As I said above, I wanted to get into some of the examples of actually some of the tools used to provision your infrastructure using code, terraform use the terms “Execution Plans” to describe the way your code is deployed.

Terraform was created by a company called Hashicop they have a number of really good tools in this space.

The biggest pull factor for me and why I wanted to kick things off with Terraform is because Terraform is cloud agnostic or pretty much any infrastructure agnostic as you can use Terraform with you on premises vSphere environment as well as AWS, Azure and GCP Cloud Platforms. Below is a link to an awesome but simple introduction to Terraform. All of these resources can be found here amongst other training material around other tools available.

Azure Resource Manager Templates

Up until today I would have put the ability of using PowerShell in Azure to deploy my Resource Groups and Storage Accounts was IAC. I was wrong, the code itself could form some of that IAC effort but alone in a PowerShell script this is not IAC.

IAC in an Azure world is determined around Azure Resource Templates. A Declarative way of saying this is how I want the end state to be within my Azure environment. These are defined in a JSON file and they allow you to determine how and what your resource and infrastructure looks like.

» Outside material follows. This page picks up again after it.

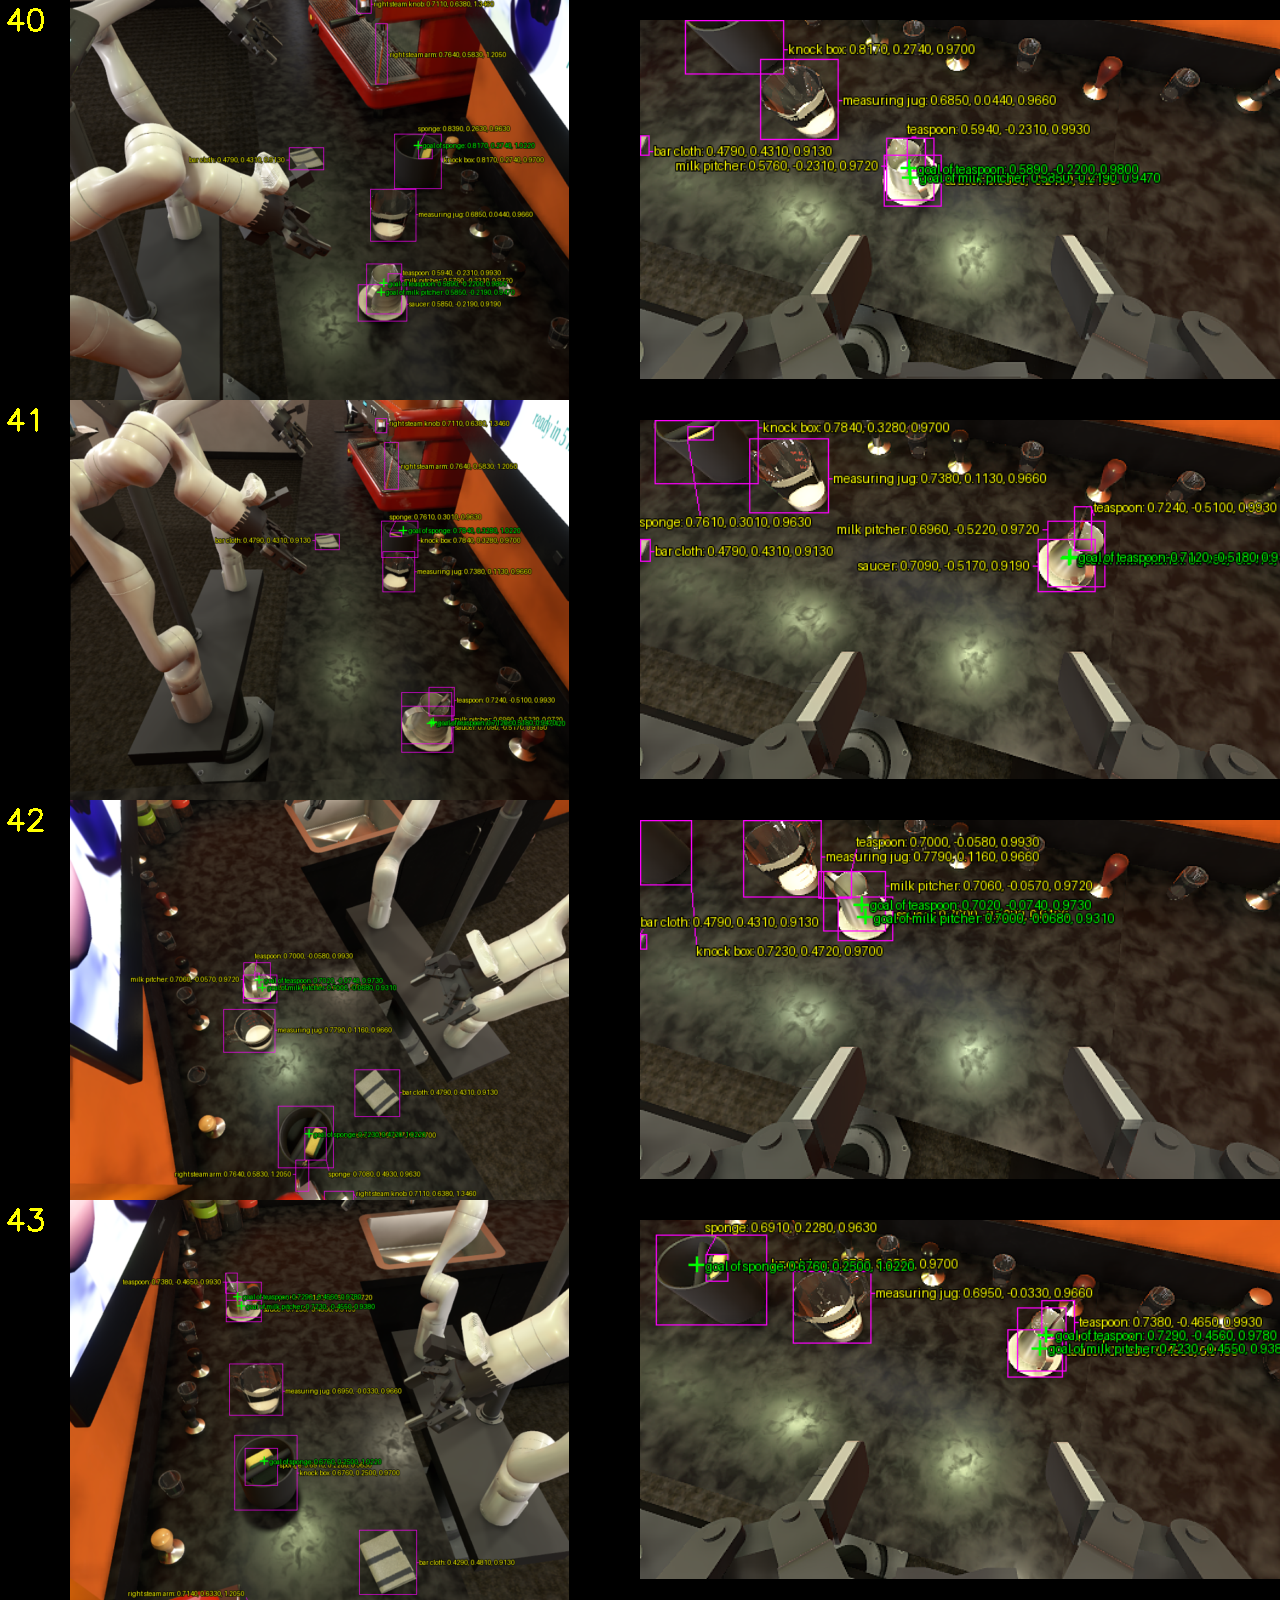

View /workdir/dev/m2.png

These templates can be deployed through PowerShell, Azure CLI or through the Azure console.

The biggest thing that needs to happen here and the benefit of IAC is understanding and being able to use versioning, a good example of versioning would be using GIT this allows for source control so you can see when things have changed to the configuration code.

There are alternatives to GIT but I am pretty confident as a noob here that GIT is the mostly used out there, and really I am not looking to be a programmer I just need to understand and potentially be able to act upon a little but not be a fully-fledged and knighted into the Developer kingdom.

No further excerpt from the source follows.